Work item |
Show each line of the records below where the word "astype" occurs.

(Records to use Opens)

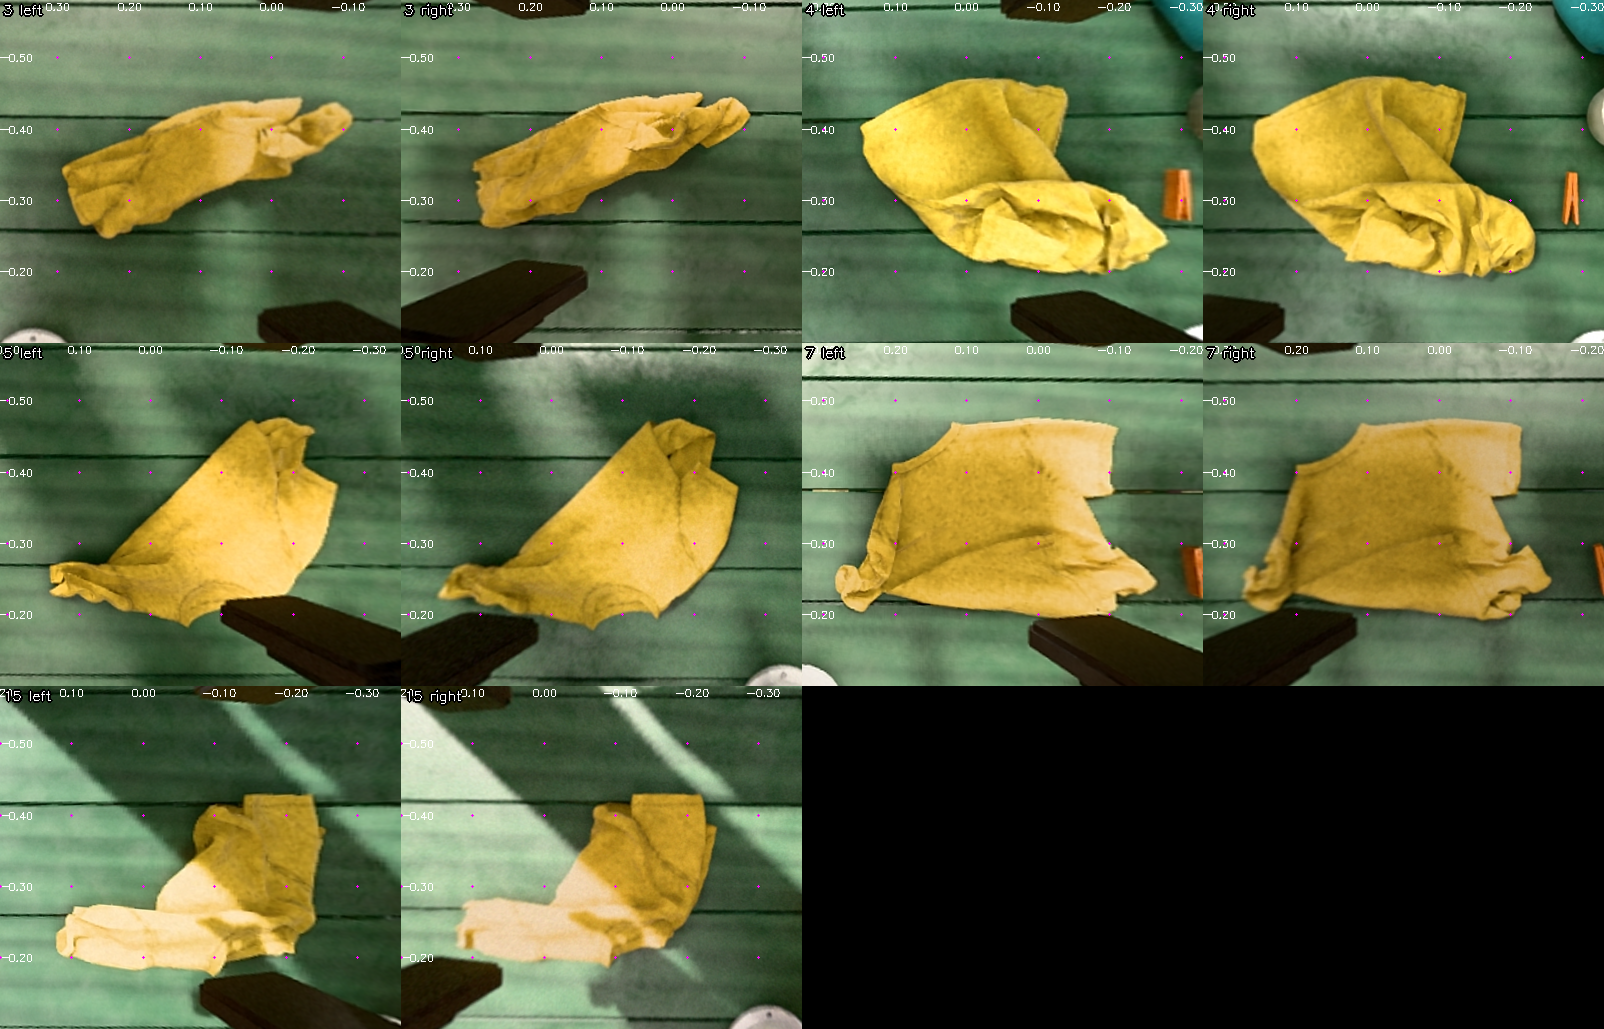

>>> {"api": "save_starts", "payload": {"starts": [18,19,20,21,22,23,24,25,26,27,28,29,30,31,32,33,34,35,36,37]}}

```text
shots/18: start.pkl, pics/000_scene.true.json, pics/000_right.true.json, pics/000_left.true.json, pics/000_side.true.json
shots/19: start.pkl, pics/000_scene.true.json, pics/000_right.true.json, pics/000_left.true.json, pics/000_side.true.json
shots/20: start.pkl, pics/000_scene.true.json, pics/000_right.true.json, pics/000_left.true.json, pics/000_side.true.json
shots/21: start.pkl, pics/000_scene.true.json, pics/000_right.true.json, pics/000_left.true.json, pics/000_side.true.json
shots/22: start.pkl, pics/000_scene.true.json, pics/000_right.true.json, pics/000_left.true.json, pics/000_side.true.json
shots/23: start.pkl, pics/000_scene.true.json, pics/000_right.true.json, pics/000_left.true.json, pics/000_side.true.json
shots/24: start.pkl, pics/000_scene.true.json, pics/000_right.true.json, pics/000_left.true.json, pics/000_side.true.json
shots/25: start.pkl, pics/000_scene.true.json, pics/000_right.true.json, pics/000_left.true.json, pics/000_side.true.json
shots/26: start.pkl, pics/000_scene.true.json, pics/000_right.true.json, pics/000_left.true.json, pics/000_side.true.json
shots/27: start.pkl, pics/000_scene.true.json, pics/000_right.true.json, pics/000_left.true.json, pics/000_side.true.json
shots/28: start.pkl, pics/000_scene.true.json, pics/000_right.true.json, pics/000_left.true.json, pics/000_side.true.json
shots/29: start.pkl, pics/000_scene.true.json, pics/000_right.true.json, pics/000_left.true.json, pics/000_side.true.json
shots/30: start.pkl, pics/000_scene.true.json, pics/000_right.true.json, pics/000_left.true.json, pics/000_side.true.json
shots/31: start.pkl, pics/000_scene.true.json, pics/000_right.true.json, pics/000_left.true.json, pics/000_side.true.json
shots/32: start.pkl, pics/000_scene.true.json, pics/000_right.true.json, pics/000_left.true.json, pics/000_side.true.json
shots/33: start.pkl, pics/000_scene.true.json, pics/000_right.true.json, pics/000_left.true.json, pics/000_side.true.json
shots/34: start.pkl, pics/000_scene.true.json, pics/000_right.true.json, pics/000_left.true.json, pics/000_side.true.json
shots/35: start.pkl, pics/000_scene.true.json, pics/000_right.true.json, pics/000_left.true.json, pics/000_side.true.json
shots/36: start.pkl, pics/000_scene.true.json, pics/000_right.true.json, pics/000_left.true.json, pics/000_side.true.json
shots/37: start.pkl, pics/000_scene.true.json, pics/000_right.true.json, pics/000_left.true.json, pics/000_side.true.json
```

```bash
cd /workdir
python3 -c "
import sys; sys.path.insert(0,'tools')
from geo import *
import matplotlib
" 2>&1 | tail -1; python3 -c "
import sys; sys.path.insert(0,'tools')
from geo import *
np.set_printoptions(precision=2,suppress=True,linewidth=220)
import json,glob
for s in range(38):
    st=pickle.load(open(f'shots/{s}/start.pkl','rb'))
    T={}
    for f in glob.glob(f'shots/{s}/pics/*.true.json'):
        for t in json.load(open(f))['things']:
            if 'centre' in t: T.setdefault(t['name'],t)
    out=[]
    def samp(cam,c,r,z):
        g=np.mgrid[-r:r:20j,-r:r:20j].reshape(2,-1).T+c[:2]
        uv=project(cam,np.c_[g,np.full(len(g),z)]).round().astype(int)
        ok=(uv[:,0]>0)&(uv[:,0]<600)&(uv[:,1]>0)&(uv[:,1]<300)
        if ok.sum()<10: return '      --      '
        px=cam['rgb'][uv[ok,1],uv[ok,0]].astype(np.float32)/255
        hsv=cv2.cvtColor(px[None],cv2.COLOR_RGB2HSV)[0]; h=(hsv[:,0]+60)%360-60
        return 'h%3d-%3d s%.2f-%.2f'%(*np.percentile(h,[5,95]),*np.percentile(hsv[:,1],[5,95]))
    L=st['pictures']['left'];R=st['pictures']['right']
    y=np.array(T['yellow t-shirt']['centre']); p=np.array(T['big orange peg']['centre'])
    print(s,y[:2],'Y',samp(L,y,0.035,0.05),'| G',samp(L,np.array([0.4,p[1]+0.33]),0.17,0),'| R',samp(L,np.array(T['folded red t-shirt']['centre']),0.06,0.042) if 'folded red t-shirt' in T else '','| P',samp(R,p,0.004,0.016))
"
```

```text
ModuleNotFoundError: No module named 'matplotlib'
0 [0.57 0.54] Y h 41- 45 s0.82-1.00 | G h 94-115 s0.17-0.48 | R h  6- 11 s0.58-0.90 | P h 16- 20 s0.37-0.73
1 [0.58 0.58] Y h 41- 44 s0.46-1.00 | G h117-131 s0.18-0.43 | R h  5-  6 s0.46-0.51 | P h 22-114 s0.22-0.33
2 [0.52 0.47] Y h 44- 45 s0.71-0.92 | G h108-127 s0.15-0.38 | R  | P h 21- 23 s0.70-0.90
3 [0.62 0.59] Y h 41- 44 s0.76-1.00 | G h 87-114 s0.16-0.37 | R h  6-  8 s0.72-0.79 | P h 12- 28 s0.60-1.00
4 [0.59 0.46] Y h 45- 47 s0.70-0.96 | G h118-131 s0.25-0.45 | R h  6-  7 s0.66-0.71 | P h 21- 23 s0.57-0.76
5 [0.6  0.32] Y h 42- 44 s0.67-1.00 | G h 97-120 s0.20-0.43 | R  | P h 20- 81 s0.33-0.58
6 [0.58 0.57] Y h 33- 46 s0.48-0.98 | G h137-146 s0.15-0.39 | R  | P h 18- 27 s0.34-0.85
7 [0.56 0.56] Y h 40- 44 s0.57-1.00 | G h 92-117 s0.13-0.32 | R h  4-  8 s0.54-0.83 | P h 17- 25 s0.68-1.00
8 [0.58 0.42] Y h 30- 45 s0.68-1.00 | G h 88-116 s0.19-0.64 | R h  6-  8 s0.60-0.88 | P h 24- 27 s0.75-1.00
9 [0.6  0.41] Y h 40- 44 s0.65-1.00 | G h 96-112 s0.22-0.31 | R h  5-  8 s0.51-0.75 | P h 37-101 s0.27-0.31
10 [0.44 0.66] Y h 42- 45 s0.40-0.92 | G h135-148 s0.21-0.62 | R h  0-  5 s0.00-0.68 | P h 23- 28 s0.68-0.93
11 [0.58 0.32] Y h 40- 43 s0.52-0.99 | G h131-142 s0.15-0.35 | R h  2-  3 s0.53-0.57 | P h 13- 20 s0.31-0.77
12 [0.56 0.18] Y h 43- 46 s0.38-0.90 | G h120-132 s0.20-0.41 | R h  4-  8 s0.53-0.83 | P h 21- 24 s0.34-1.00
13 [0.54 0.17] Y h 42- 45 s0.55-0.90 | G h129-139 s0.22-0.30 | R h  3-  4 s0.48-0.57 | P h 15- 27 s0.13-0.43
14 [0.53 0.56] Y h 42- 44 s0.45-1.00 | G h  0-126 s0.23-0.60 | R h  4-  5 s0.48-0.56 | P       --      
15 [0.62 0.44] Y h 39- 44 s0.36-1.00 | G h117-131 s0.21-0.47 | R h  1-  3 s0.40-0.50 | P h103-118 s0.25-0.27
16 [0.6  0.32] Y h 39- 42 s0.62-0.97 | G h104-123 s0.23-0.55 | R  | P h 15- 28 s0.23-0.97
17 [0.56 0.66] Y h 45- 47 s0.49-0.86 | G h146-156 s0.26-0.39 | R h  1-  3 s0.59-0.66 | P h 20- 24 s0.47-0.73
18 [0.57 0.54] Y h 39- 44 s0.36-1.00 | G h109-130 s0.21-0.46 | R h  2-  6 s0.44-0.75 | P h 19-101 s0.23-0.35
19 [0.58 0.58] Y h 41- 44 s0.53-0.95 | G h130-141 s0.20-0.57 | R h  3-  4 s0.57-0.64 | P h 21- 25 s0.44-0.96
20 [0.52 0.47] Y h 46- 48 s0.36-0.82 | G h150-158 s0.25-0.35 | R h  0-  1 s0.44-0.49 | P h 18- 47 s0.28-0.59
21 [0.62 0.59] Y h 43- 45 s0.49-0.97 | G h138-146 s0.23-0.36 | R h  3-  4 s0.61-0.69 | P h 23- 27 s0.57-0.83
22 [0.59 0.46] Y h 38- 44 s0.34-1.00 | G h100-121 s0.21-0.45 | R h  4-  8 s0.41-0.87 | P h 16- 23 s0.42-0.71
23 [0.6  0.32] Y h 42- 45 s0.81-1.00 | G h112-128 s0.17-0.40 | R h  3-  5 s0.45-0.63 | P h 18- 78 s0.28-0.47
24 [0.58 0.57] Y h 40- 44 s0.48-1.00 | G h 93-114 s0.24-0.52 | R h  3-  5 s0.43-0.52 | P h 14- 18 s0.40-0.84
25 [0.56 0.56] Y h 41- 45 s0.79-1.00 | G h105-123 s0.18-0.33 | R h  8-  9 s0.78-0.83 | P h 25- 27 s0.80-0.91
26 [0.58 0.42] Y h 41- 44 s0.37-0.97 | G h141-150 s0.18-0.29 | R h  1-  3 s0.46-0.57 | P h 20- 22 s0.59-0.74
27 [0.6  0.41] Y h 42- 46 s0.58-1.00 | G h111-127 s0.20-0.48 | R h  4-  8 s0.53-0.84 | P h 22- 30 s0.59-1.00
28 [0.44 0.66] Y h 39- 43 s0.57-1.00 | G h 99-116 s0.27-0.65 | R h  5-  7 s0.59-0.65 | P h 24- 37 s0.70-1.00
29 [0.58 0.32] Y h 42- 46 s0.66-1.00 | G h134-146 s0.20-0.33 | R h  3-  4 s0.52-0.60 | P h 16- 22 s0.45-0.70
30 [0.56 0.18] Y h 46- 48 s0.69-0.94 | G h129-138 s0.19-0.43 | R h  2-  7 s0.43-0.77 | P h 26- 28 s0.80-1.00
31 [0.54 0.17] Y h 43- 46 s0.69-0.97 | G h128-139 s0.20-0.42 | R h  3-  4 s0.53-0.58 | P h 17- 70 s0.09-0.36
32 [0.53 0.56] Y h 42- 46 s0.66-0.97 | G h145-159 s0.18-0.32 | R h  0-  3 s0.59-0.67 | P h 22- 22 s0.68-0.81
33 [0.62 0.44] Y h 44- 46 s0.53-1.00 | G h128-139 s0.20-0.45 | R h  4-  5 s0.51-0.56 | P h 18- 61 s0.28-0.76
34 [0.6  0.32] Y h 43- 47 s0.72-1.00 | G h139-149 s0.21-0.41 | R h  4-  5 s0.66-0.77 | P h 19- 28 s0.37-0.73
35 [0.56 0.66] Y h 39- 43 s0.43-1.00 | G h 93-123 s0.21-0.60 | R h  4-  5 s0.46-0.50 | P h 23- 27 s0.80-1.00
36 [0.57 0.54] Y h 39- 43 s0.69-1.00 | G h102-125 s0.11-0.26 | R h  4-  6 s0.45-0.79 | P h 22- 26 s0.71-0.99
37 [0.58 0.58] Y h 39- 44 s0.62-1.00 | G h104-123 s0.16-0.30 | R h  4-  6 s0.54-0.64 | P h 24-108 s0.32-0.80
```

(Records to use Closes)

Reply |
        uv=project(cam,np.c_[g,np.full(len(g),z)]).round().astype(int)
        px=cam['rgb'][uv[ok,1],uv[ok,0]].astype(np.float32)/255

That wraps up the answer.